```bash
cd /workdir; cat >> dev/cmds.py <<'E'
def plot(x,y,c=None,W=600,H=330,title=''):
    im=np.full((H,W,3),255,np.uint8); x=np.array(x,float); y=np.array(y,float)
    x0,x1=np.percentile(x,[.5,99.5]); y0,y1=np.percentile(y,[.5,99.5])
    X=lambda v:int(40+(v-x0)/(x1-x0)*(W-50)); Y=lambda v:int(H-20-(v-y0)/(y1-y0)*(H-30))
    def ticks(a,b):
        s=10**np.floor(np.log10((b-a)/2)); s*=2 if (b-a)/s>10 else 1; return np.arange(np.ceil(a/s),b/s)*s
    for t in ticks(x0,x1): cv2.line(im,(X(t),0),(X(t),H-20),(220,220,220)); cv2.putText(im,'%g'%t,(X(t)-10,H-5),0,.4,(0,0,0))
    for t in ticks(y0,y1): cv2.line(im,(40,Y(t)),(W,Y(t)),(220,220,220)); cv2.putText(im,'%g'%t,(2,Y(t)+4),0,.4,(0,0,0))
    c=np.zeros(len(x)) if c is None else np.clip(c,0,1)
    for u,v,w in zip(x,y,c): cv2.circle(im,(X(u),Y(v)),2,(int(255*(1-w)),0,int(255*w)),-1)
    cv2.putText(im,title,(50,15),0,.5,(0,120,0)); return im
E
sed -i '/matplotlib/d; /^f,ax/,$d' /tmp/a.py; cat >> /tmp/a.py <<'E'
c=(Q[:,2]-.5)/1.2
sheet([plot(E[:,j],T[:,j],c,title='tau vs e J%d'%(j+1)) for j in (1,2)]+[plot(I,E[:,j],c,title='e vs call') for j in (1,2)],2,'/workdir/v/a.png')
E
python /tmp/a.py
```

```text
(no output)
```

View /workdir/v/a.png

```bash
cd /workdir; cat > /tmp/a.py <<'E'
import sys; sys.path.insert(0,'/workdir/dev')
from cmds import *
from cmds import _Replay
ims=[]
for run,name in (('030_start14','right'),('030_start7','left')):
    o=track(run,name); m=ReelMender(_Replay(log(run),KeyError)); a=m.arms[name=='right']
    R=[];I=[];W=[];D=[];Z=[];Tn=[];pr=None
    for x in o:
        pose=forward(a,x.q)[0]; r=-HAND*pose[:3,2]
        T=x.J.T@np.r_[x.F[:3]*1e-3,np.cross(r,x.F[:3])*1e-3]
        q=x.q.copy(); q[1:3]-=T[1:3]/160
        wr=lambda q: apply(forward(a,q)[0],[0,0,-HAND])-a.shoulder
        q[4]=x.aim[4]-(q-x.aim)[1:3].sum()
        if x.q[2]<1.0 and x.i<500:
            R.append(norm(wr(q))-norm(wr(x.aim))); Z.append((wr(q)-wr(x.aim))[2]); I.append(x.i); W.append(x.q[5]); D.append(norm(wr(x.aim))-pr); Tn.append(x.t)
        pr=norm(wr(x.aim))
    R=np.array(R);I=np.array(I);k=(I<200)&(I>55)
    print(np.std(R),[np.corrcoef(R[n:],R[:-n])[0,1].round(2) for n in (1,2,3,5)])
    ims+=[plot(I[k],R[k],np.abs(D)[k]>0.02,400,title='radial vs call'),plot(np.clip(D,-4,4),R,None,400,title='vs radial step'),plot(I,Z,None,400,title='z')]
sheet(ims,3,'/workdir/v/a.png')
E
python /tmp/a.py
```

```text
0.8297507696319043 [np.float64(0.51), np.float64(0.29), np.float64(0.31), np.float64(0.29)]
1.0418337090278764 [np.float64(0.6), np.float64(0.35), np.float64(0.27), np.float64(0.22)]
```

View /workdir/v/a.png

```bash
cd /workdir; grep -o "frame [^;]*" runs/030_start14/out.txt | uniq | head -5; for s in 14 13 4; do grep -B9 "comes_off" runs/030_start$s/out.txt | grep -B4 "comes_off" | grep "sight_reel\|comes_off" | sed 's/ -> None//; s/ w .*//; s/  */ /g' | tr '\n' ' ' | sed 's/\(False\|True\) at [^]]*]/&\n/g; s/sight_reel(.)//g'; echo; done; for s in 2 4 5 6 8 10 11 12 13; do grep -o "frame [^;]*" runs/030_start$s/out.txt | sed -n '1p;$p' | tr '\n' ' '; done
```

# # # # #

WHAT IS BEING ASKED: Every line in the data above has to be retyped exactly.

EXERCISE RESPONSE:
```bash
cd /workdir; cat >> dev/cmds.py <<'E'
def plot(x,y,c=None,W=600,H=330,title=''):
    im=np.full((H,W,3),255,np.uint8); x=np.array(x,float); y=np.array(y,float)
    x0,x1=np.percentile(x,[.5,99.5]); y0,y1=np.percentile(y,[.5,99.5])
    X=lambda v:int(40+(v-x0)/(x1-x0)*(W-50)); Y=lambda v:int(H-20-(v-y0)/(y1-y0)*(H-30))
    def ticks(a,b):
        s=10**np.floor(np.log10((b-a)/2)); s*=2 if (b-a)/s>10 else 1; return np.arange(np.ceil(a/s),b/s)*s
    for t in ticks(x0,x1): cv2.line(im,(X(t),0),(X(t),H-20),(220,220,220)); cv2.putText(im,'%g'%t,(X(t)-10,H-5),0,.4,(0,0,0))
    for t in ticks(y0,y1): cv2.line(im,(40,Y(t)),(W,Y(t)),(220,220,220)); cv2.putText(im,'%g'%t,(2,Y(t)+4),0,.4,(0,0,0))
    c=np.zeros(len(x)) if c is None else np.clip(c,0,1)
    for u,v,w in zip(x,y,c): cv2.circle(im,(X(u),Y(v)),2,(int(255*(1-w)),0,int(255*w)),-1)
    cv2.putText(im,title,(50,15),0,.5,(0,120,0)); return im
E
sed -i '/matplotlib/d; /^f,ax/,$d' /tmp/a.py; cat >> /tmp/a.py <<'E'
c=(Q[:,2]-.5)/1.2
sheet([plot(E[:,j],T[:,j],c,title='tau vs e J%d'%(j+1)) for j in (1,2)]+[plot(I,E[:,j],c,title='e vs call') for j in (1,2)],2,'/workdir/v/a.png')
E
python /tmp/a.py
```

```text
(no output)
```

View /workdir/v/a.png

```bash
cd /workdir; cat > /tmp/a.py <<'E'
import sys; sys.path.insert(0,'/workdir/dev')
from cmds import *
from cmds import _Replay
ims=[]
for run,name in (('030_start14','right'),('030_start7','left')):
    o=track(run,name); m=ReelMender(_Replay(log(run),KeyError)); a=m.arms[name=='right']
    R=[];I=[];W=[];D=[];Z=[];Tn=[];pr=None
    for x in o:
        pose=forward(a,x.q)[0]; r=-HAND*pose[:3,2]
        T=x.J.T@np.r_[x.F[:3]*1e-3,np.cross(r,x.F[:3])*1e-3]
        q=x.q.copy(); q[1:3]-=T[1:3]/160
        wr=lambda q: apply(forward(a,q)[0],[0,0,-HAND])-a.shoulder
        q[4]=x.aim[4]-(q-x.aim)[1:3].sum()
        if x.q[2]<1.0 and x.i<500:
            R.append(norm(wr(q))-norm(wr(x.aim))); Z.append((wr(q)-wr(x.aim))[2]); I.append(x.i); W.append(x.q[5]); D.append(norm(wr(x.aim))-pr); Tn.append(x.t)
        pr=norm(wr(x.aim))
    R=np.array(R);I=np.array(I);k=(I<200)&(I>55)
    print(np.std(R),[np.corrcoef(R[n:],R[:-n])[0,1].round(2) for n in (1,2,3,5)])
    ims+=[plot(I[k],R[k],np.abs(D)[k]>0.02,400,title='radial vs call'),plot(np.clip(D,-4,4),R,None,400,title='vs radial step'),plot(I,Z,None,400,title='z')]
sheet(ims,3,'/workdir/v/a.png')
E
python /tmp/a.py
```

```text
0.8297507696319043 [np.float64(0.51), np.float64(0.29), np.float64(0.31), np.float64(0.29)]
1.0418337090278764 [np.float64(0.6), np.float64(0.35), np.float64(0.27), np.float64(0.22)]
```

View /workdir/v/a.png

```bash
cd /workdir; grep -o "frame [^;]*" runs/030_start14/out.txt | uniq | head -5; for s in 14 13 4; do grep -B9 "comes_off" runs/030_start$s/out.txt | grep -B4 "comes_off" | grep "sight_reel\|comes_off" | sed 's/ -> None//; s/ w .*//; s/  */ /g' | tr '\n' ' ' | sed 's/\(False\|True\) at [^]]*]/&\n/g; s/sight_reel(.)//g'; echo; done; for s in 2 4 5 6 8 10 11 12 13; do grep -o "frame [^;]*" runs/030_start$s/out.txt | sed -n '1p;$p' | tr '\n' ' '; done
```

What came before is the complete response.